Abstract
Dexamethasone is frequently administered to surgical patients for anti-emetic prophylaxis. We have examined the immunomodulatory effects of a single bolus of dexamethasone on circulating peripheral blood mononuclear cells (PBMCs) in the same 10 healthy male volunteers, previously used in our investigation on early in vivo effects of a single anti-emetic dose of dexamethasone on innate immune cell gene expression and activation [1]. Blood samples were drawn at baseline, 2 h, 4 h and 24 h. Immune cell phenotypes were examined with flow cytometry.
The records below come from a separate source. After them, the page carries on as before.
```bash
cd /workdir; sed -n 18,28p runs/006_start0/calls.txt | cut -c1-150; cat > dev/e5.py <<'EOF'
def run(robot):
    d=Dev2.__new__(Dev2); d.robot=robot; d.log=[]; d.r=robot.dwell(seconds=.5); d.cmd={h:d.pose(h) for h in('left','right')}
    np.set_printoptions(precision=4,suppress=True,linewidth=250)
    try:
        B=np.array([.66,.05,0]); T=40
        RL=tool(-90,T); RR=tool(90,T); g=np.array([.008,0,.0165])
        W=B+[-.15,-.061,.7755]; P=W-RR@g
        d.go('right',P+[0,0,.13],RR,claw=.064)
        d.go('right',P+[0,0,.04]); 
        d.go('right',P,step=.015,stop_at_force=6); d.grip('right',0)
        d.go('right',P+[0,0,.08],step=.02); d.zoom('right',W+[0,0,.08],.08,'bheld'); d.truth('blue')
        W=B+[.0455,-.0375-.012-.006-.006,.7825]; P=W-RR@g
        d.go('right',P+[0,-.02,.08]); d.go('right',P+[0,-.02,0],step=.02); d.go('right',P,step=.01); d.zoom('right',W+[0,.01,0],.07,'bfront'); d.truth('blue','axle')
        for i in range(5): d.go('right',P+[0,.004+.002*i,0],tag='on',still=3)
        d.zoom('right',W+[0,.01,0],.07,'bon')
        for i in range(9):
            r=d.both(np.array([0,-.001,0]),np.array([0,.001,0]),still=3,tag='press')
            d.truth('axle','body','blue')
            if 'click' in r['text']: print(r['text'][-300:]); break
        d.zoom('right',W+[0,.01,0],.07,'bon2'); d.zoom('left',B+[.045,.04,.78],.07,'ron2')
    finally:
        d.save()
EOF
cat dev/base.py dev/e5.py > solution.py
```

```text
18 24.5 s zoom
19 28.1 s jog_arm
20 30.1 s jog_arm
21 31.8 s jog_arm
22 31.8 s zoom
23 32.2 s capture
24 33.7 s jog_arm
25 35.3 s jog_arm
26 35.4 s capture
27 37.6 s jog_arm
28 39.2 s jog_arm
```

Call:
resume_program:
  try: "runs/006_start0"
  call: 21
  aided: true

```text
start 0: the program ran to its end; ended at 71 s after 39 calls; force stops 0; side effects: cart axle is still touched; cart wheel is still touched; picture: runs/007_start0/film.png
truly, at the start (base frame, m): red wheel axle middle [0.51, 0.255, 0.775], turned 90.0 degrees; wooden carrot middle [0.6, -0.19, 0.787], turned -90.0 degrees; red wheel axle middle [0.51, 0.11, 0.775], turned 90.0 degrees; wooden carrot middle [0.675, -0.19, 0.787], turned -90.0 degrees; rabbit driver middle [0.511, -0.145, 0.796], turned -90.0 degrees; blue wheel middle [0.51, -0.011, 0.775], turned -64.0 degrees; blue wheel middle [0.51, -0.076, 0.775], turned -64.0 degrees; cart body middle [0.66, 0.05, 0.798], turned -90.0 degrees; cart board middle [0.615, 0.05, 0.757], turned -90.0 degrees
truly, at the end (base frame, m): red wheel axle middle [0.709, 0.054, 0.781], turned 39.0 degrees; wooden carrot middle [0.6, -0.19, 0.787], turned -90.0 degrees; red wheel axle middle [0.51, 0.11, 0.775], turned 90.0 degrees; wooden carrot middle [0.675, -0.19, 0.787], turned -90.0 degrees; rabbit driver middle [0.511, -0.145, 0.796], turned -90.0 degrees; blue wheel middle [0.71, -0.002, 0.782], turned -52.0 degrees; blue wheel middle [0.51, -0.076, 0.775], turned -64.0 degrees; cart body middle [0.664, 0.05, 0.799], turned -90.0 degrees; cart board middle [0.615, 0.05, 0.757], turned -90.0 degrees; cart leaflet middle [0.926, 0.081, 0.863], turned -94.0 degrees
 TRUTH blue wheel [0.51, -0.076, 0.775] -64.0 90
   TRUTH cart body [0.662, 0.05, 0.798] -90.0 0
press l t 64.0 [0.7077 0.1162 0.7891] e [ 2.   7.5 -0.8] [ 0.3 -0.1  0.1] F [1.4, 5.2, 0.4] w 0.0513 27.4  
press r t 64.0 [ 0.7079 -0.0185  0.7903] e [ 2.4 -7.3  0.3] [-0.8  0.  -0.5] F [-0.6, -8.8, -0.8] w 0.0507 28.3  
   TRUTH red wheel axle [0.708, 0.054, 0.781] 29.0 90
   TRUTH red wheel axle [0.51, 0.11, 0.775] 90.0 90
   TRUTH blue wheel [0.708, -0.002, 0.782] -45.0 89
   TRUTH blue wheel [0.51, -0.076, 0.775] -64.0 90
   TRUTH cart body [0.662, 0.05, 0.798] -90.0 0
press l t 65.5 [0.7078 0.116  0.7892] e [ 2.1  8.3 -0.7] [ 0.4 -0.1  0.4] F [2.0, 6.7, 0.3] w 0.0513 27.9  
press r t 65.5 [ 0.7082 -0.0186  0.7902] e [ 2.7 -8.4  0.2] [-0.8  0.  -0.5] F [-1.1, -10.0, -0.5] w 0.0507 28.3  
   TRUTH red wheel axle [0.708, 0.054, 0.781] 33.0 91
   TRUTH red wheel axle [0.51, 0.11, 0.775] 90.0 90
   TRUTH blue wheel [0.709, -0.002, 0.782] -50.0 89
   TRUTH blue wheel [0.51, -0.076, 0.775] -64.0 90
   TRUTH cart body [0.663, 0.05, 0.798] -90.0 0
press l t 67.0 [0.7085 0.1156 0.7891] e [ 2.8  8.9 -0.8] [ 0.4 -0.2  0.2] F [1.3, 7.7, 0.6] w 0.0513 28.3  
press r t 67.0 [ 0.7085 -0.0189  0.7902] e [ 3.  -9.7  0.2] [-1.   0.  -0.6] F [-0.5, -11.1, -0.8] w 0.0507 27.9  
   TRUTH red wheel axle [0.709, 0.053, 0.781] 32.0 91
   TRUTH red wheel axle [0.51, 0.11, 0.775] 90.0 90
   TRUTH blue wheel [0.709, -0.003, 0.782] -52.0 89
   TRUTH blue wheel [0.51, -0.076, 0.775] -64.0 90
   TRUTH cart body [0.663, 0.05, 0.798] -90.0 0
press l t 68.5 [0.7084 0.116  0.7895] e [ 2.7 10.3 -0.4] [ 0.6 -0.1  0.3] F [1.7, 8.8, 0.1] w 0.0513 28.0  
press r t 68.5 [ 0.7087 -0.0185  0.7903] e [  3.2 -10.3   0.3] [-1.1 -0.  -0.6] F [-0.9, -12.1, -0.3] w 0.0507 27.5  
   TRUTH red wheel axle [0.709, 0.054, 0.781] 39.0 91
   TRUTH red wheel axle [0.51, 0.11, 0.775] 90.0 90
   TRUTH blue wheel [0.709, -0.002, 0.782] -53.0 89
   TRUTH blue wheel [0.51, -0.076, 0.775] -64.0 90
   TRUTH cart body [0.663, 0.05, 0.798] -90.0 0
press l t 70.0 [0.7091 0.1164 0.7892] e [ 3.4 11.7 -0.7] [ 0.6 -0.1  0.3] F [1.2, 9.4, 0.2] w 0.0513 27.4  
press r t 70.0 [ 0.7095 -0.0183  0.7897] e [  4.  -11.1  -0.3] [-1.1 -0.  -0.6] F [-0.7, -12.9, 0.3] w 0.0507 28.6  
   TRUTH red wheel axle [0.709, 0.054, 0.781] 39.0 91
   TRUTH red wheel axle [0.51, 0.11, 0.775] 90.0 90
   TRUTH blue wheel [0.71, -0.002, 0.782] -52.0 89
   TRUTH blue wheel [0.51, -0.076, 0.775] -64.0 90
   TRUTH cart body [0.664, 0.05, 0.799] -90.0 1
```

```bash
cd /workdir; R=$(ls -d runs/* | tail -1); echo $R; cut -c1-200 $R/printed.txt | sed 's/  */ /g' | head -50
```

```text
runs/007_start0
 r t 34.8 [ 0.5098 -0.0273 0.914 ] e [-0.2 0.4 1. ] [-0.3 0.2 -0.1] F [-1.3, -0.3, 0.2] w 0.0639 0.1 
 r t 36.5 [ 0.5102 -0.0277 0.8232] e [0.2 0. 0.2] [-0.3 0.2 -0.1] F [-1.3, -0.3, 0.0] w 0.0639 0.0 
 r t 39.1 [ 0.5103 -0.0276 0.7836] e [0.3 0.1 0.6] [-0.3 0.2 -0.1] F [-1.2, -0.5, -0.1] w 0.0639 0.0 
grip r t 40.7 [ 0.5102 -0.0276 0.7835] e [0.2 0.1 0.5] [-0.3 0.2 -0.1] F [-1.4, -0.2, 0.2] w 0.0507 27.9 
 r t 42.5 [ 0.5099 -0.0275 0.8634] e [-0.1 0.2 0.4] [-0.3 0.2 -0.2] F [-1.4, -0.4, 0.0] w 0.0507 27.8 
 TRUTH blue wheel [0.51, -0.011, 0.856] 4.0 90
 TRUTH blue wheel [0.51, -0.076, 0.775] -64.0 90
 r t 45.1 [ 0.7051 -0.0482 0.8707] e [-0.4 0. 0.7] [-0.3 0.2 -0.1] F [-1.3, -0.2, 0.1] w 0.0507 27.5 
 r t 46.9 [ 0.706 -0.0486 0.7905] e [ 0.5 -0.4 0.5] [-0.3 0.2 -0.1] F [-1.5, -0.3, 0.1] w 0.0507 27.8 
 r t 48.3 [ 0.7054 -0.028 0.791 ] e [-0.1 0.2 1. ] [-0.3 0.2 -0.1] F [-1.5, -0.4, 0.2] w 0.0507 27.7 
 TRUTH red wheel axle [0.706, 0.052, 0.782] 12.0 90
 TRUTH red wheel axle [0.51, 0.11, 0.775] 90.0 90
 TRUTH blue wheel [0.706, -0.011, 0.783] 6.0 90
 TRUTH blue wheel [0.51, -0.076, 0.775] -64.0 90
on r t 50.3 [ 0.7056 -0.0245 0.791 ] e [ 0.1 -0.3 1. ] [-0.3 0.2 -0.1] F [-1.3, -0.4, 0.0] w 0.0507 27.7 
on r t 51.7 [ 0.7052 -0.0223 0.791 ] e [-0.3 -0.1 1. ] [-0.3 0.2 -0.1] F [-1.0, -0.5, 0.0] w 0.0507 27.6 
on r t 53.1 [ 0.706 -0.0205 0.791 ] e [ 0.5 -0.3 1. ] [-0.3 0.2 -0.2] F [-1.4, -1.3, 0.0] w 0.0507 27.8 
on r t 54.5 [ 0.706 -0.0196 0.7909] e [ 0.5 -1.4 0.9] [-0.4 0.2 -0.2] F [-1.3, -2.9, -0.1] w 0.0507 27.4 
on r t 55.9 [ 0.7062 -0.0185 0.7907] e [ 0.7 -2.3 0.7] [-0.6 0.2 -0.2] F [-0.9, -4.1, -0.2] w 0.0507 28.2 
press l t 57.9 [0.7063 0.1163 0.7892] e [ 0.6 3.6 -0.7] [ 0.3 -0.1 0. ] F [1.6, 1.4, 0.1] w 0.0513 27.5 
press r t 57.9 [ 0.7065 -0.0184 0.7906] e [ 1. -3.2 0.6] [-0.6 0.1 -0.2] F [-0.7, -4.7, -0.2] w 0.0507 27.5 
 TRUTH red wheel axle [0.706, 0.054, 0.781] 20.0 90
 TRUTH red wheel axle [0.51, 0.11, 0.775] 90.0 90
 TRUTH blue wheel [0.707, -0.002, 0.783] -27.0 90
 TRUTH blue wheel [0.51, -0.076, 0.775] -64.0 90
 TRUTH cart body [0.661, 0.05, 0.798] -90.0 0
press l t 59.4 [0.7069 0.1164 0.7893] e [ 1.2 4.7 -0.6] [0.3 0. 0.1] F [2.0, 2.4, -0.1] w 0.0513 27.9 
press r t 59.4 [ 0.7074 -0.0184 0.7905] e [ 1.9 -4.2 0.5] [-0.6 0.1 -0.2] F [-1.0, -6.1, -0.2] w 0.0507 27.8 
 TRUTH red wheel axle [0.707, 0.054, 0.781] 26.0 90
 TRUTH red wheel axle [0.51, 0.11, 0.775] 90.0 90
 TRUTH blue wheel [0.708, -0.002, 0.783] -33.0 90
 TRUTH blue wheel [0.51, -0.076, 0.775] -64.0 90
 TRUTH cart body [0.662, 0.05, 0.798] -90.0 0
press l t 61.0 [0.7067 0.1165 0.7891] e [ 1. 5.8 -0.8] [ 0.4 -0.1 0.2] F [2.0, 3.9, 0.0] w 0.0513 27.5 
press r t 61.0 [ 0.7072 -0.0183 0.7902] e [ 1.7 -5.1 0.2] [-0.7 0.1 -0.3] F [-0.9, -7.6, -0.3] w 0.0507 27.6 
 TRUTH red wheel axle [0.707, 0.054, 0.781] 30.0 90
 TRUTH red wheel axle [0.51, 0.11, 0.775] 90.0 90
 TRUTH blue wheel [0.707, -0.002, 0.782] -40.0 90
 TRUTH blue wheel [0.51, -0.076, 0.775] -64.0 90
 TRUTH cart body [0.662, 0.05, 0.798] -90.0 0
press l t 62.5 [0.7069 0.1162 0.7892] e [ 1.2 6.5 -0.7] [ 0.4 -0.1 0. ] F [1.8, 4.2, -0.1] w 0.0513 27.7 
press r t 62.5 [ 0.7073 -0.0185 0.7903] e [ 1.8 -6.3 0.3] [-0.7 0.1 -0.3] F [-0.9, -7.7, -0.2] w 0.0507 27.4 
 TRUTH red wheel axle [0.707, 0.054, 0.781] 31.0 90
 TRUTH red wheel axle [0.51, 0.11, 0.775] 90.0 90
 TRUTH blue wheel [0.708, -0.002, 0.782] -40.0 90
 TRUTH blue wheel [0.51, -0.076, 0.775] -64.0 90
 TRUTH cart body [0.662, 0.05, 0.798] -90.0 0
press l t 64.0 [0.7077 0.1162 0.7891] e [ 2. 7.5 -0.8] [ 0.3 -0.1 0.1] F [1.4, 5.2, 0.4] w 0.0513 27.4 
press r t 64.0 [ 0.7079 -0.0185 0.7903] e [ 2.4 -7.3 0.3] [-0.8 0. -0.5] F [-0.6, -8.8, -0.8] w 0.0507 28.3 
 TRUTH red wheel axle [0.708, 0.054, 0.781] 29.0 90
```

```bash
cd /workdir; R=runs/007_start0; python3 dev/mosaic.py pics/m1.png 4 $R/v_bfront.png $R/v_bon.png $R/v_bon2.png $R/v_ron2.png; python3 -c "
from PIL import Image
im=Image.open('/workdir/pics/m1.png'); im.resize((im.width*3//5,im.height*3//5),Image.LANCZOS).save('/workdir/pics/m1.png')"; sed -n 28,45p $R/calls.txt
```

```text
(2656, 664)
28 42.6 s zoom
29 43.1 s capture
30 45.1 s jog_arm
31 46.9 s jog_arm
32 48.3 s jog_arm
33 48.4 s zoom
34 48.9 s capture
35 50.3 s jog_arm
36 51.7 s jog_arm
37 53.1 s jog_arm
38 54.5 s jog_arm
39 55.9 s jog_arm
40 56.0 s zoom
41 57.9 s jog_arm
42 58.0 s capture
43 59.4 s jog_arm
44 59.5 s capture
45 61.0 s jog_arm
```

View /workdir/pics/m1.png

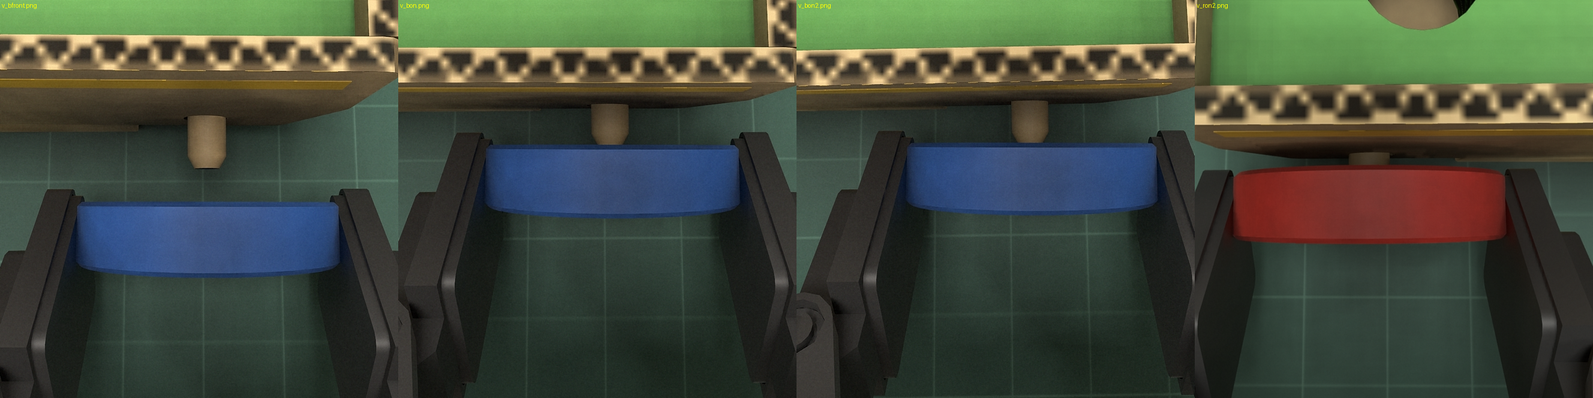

In this data article the expression strength of markers involved in immune activation and immunosuppression as well as maturation, migration, cell death and responsiveness to signalling on monocyte and cDC subsets, as well as NK cells, CD4+ and CD8+ T cells and regulatory T cells (Treg) are presented. These data improve our understanding of the immunomodulatory effects of the glucocorticoid dexamethasone in-vivo, which may be important for the optimisation of treatment regimens as well as the evaluation of new indications for glucocorticoid treatment.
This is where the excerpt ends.